This film is in many ways one of Ingmar Bergman’s most unusual films for a number of reasons. It is a filmed version of one of Wolfgang Amadeus Mozart’s most beloved operas and is much lighter in tone than most of the great filmmakers often deemed gloomy, existential dark night of the soul dramas that he is best known for. Made in 1975 and made for TV, The Magic Flute is one of the director’s least seen films, in Great Britain at any rate but is still popular in its home country of Sweden. It has been released as part of the BFI’s 100th anniversary of the birth of Ingmar Bergman and following the recent retrospective of his films shown at the NFT.
The film is a mostly fairly traditional translation of Mozart’s opera in both presentation and style. The director has put the opera on the stage, re-creating the Vienna Opera House on Stockholm’s Drottingholm theatre and gives off some 18th century class. The film opens with the overture in which we see the faces of those viewing the opera from their seats, the expressions on the faces edited to the music. Among those that can be seen in the audience include Bergman’s acting friend Erland Josephson, his then current wife, Ingrid von Rosen, cinematographer Sven Nykvist and former lover and film regular Liv Ullmann. The music was recorded and the actors mime the music. This is an opera that acts as a paean to music and has in many ways a joie de vivre about it, absent in much of Bergman’s other work.
The story is a fantasy, something Bergman has rarely steered towards on film, but Bergman was a big lover of opera and this was one he wanted to bring to the screen for many years. The director rises to the challenge in bringing that magic to a theatrical stage. The story is both complex and simple and was in many ways Mozart’s ‘A Midsummer Nights Dream’. In the story the Queen of the Night has Prince Tamino to rescue her daughter, Pamina from wicked High Priest Sarastro with music being one of the protecting forces from the manipulative Papageno. It is sometimes hard to follow, but is very easy to enjoy. Bergman reminds us from time to time that this is an opera production, in spite of the fact the Queen’s mirror has a projected face on it and other fantasy conveits such as the magical snow. Elsewhere he allows us to see the performers waiting in the wings.

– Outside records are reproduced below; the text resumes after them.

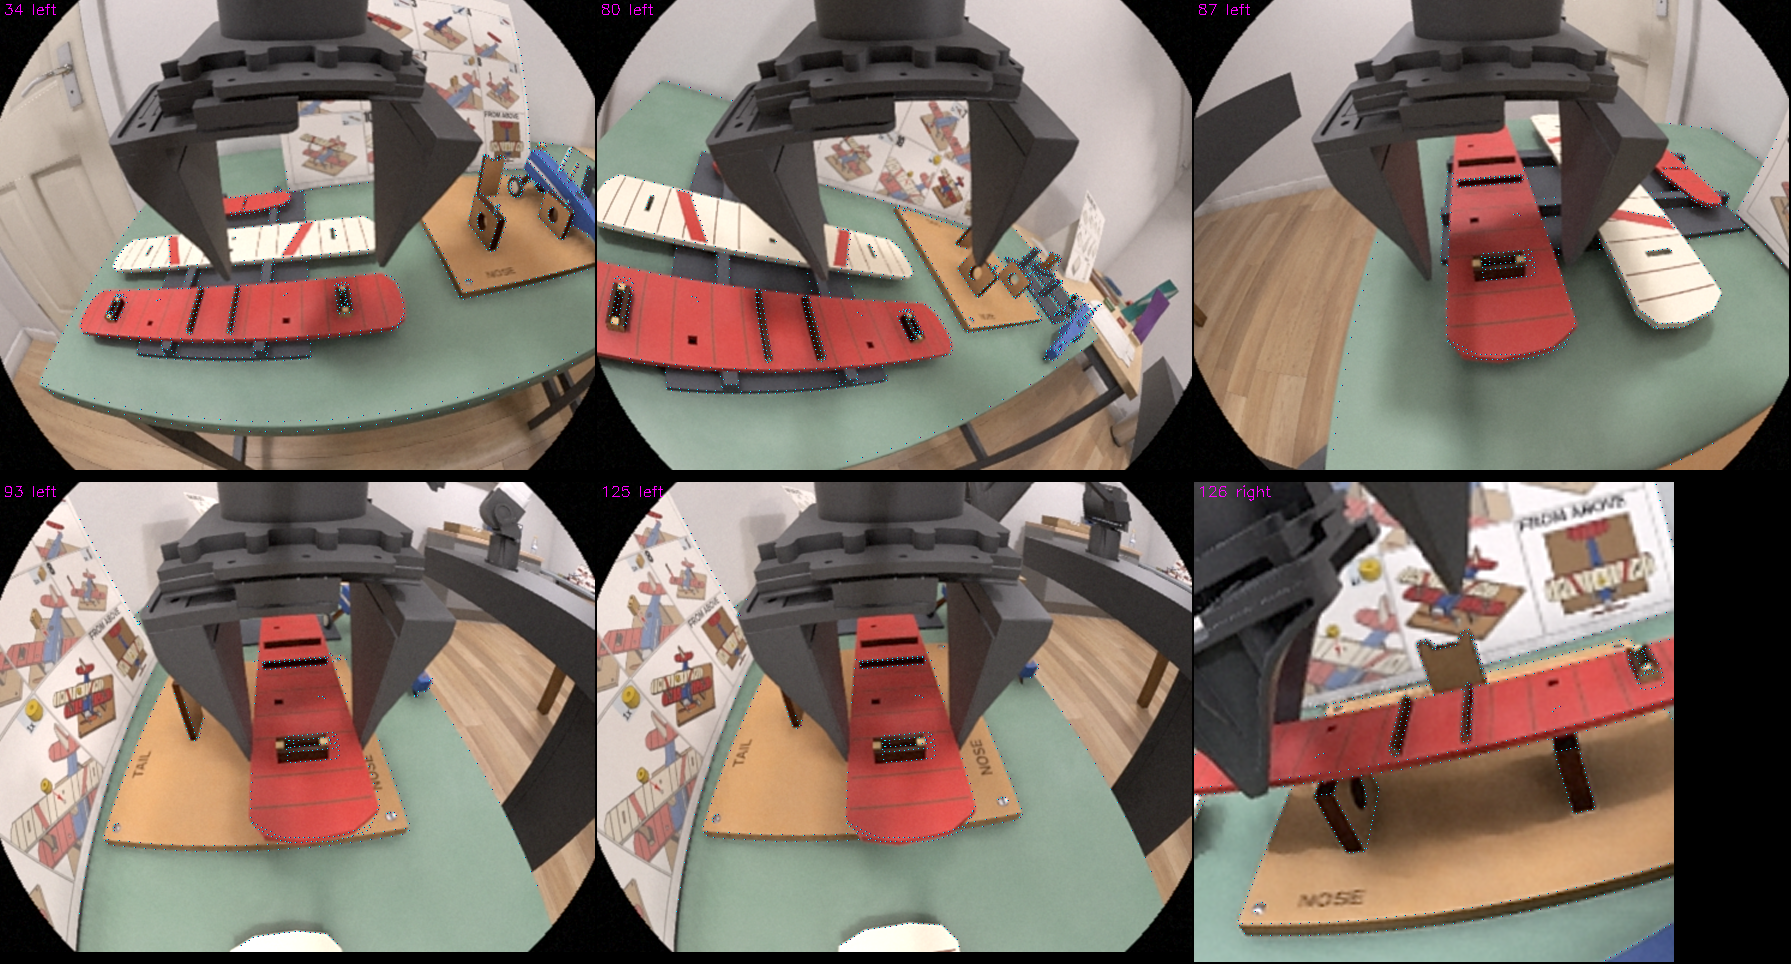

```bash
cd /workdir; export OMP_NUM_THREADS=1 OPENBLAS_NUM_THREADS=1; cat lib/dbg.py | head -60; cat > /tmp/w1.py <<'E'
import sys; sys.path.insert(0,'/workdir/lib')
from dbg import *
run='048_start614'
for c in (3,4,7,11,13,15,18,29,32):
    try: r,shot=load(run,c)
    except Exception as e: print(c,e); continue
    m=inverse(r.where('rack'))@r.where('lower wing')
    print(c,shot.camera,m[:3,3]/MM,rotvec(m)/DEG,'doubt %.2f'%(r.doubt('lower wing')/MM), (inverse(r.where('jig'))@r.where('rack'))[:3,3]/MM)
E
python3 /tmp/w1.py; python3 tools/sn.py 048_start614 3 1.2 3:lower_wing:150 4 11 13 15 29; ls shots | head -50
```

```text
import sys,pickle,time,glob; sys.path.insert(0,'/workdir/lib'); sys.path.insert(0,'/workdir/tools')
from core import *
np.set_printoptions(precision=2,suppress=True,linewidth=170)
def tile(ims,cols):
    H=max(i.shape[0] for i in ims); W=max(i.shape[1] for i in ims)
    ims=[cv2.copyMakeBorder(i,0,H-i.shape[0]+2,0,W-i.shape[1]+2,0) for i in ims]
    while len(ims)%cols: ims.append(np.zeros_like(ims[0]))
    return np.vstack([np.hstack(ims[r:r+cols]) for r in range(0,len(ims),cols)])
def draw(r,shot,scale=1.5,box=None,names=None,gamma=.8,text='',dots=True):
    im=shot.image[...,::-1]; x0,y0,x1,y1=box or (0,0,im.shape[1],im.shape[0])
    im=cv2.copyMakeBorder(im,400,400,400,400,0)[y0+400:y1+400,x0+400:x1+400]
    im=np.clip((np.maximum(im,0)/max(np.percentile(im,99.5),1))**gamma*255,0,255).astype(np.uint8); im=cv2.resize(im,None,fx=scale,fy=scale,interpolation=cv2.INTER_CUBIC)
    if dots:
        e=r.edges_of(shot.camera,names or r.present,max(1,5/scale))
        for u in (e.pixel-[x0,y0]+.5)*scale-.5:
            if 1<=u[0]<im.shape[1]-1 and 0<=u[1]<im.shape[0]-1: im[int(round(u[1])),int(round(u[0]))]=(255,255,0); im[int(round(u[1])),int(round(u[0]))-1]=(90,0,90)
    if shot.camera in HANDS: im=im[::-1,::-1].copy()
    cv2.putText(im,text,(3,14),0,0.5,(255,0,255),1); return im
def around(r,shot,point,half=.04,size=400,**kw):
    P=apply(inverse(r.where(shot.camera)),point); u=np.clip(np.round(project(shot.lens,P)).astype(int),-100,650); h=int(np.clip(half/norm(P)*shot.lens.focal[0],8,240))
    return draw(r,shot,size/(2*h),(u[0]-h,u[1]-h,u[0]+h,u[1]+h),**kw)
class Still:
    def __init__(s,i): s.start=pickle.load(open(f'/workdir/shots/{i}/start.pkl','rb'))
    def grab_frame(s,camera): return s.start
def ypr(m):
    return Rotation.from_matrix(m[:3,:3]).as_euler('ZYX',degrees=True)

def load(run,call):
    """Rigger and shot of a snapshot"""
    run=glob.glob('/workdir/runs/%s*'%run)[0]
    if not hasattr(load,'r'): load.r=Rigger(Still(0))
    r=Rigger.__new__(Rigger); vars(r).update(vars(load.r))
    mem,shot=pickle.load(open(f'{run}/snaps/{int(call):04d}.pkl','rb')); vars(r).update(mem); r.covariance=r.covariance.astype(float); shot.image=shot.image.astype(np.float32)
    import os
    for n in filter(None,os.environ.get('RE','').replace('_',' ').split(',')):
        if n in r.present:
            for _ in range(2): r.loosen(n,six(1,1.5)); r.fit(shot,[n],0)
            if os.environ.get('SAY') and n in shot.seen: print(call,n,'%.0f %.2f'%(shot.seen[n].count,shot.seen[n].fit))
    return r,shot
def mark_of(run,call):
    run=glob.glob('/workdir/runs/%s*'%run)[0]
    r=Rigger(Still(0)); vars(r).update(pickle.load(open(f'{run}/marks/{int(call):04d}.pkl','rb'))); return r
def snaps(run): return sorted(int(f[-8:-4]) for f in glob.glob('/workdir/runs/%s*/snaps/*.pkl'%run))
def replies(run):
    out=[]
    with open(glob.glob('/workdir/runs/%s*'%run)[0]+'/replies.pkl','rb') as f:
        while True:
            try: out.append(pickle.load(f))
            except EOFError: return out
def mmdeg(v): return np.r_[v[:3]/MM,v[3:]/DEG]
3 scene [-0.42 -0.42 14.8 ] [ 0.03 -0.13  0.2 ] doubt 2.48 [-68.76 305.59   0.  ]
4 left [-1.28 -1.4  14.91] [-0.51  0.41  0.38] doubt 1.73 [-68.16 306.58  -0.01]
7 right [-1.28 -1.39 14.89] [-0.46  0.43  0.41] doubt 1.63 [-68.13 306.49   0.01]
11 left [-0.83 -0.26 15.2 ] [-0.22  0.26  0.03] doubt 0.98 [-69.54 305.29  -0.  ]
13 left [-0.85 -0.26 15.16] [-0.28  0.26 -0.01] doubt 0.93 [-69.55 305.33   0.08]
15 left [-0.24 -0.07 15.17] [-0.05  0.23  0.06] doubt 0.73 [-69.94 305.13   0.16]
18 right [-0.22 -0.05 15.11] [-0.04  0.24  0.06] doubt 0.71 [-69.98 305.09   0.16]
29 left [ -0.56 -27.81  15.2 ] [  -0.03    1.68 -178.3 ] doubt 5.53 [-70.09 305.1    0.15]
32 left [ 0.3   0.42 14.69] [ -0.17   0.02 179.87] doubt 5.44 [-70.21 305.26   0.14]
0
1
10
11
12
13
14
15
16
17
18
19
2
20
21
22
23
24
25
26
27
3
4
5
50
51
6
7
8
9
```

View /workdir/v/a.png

This film is a joy to watch and in some ways not far removed from the style of Michael Powell’s The Tales of Hoffmann (1951) and like that film also has elements of kitsch. As ever, as one would expect from BFI there are some very interesting contextual extras from the archives, including Lotte Reininger’s 1935 animated film Papageno using silhouette figures to Mozart’s music. There is also a documentary made in 1938 following Mozart’s footsteps in his birth town of Salzburg. This travelogue is fascinating for a number of reasons, not least of all for the fact that this short was filmed months after the Nazi Anschluss of Austria and we see many Nazi flags flying on the bridges over the river Salzach. Another drama documentary, On Such a Night (1955) and directed by Anthony Asquith follows an American tourist travelling from London Victoria to Glyndebourne to see a performance of Mozart’s ‘The Marriage of Figaro’.